Introduction éditoriale
En 1966, Ciye Wacays Caskar n’avait que 12 ans, mais il faisait déjà partie de la jeunesse militante pour l’indépendance. Il raconte ici, sans détour, ce qu’il a vu à EEGA : les exécutions quotidiennes, les files de prisonniers bâillonnés, les corps tombant sous les cris, les odeurs, le silence forcé.

Note éditoriale
Ce témoignage est une transcription traduite depuis un enregistrement oral en somali. S’il ne restitue pas chaque nuance avec exactitude, un soin particulier a été apporté pour en préserver le sens, la voix et l’intention. Le travail de transcription et de traduction a été appuyé par des outils d’intelligence artificielle, puis relu et ajusté manuellement.
Découpage chronologique du témoignage
EEGA, contrôle absolu et accès interdit
Je m’appelle Ciye Wacays Caskar.
J’ai 68 ans. En 1966, j’étais un garçon de 12 ans.
Je faisais partie de la jeunesse militante pour l’indépendance, et j’étais un guide dans notre quartier. Ce que je sais d’EEGA, c’est qu’on y avait fermé tous les accès avec du fil barbelé. Les gens ne pouvaient passer que par un seul endroit, qu’on appelait Kidin qudha (le seul passage). EEGA, à l’origine, n’était pas un lieu de paix. C’était un endroit extrêmement oppressant. Seules les personnes ayant une carte d’identité ou un acte de naissance pouvaient entrer en ville. Les autres étaient systématiquement renvoyées.
Je me souviens d’une petite carte, en carton noir, qui est apparue plus tard — très rudimentaire. Je connais EEGA comme un endroit de souffrance, où le peuple a été massacré. Les camps étaient pleins de gens. Chaque jour, au lever du soleil, on voyait deux personnes en train de creuser des trous. Et chaque soir, on assistait à des exécutions. On prenait des photos des condamnés, puis on les exécutait. Les corps étaient enterrés dans une fosse commune, dans un coin désigné.

Soldats, prisonniers, cris et acide
Mais la chose la plus atroce, que peu de gens connaissent encore aujourd’hui, c’est ce que faisaient certains soldats :
Un militaire apparaissait. Derrière lui, une personne. Cette personne était bâillonnée avec un tissu noir, les bras liés. Puis un autre soldat, une autre personne bâillonnée. Soldat, prisonnier. Soldat, prisonnier. En file indienne.
Quand ils étaient tous là, on leur versait un liquide visqueux et noir sur la tête.

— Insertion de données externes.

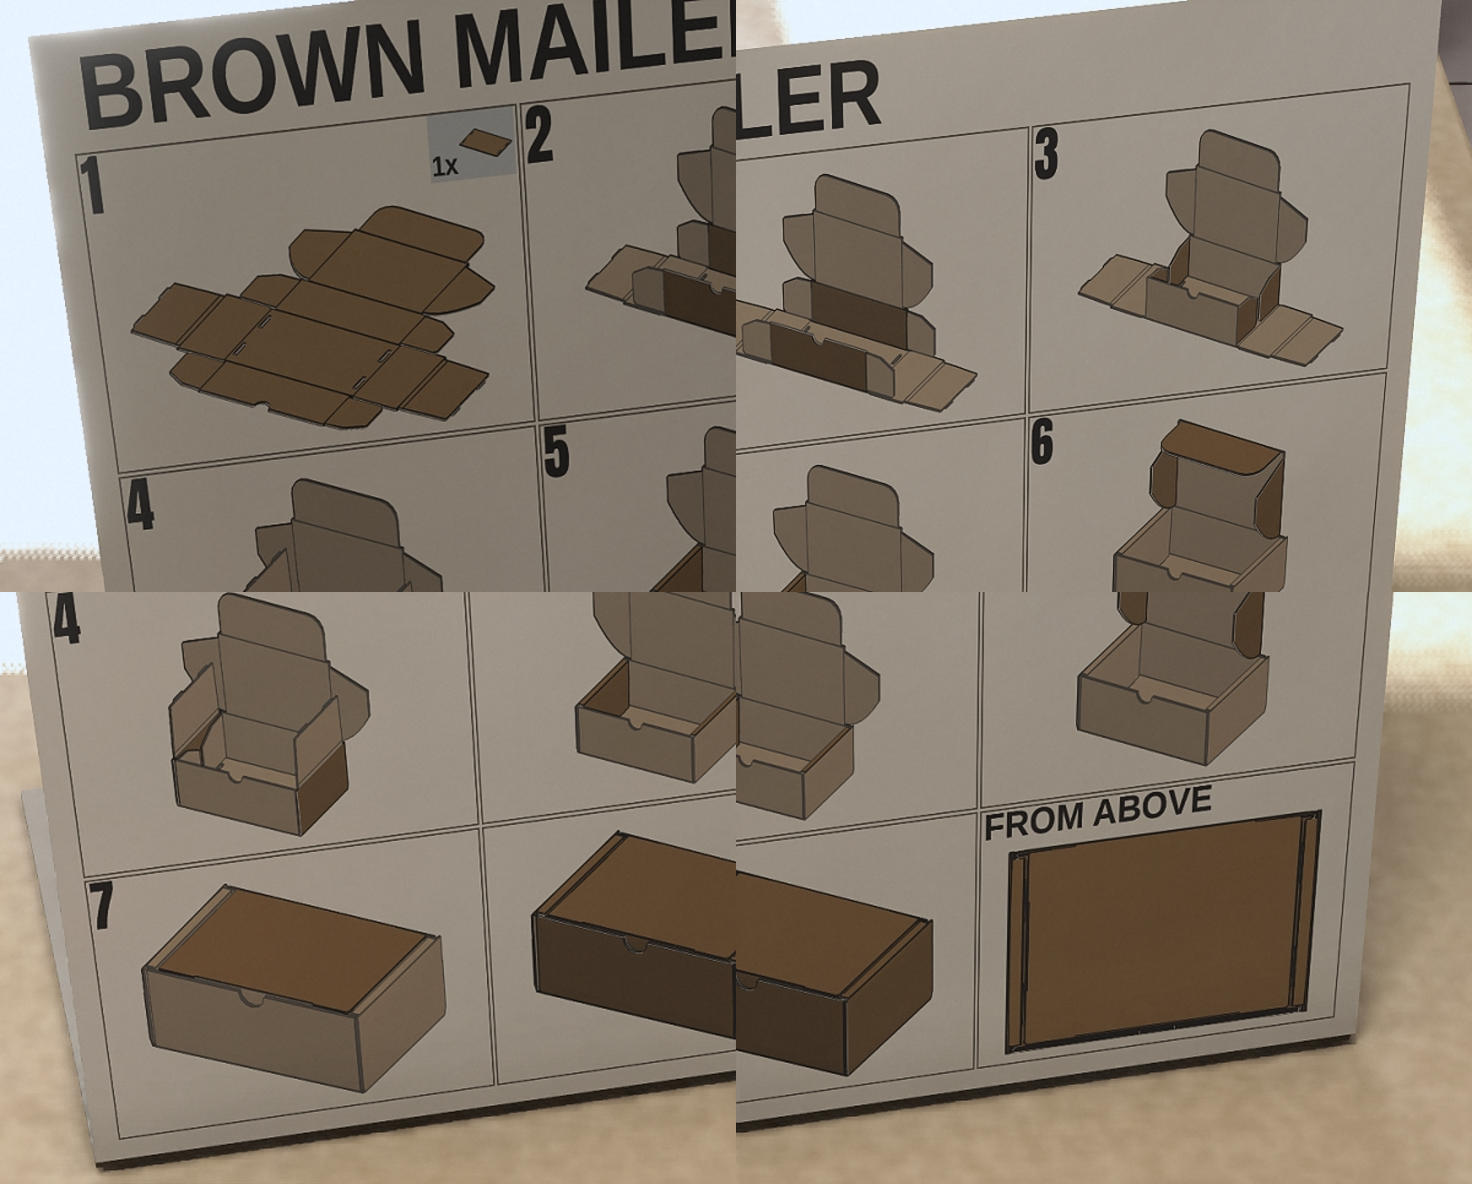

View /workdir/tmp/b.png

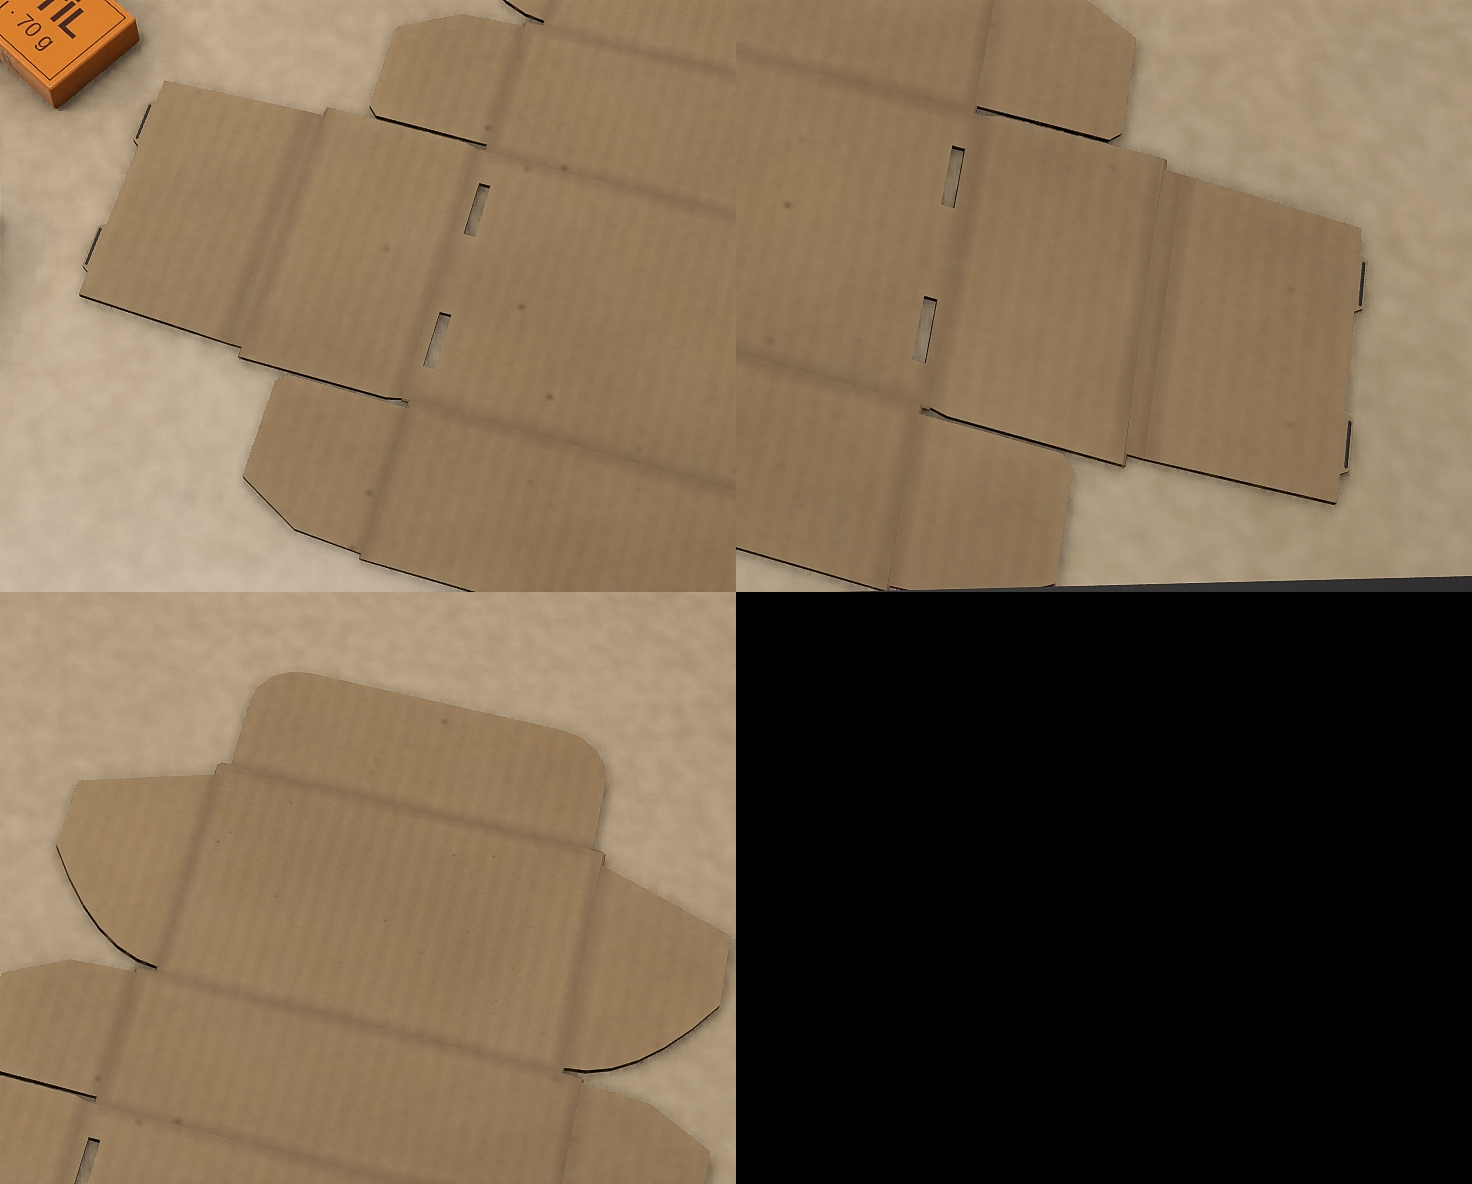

Ils criaient, se débattaient, tombaient à genoux dans la boue. C’était comme si on bombardait le sol. Leur agonie était si violente que tout l’air résonnait de leurs cris. Pendant ce temps, plus aucun véhicule ne circulait.
On stoppait toute circulation dans la ville. Aucun véhicule n’entrait ni ne sortait. Cela durait pendant des heures, jusqu’au soir.
Nous, on restait tout près, dans les environs de Jama Cawleed.
L’odeur du produit — probablement un gaz ou un acide — arrivait jusqu’à nous. On se protégeait derrière les grosses pierres de la zone.
Puis, le soir, quand aucun parent ne venait chercher ceux qui étaient encore à EEGA, des coups de feu retentissaient. On se dispersait en courant dans toutes les directions, comme des singes en panique. Certains allaient jusqu’à la zone industrielle (Warshada Dharaar).
C’était la panique totale, la peur absolue.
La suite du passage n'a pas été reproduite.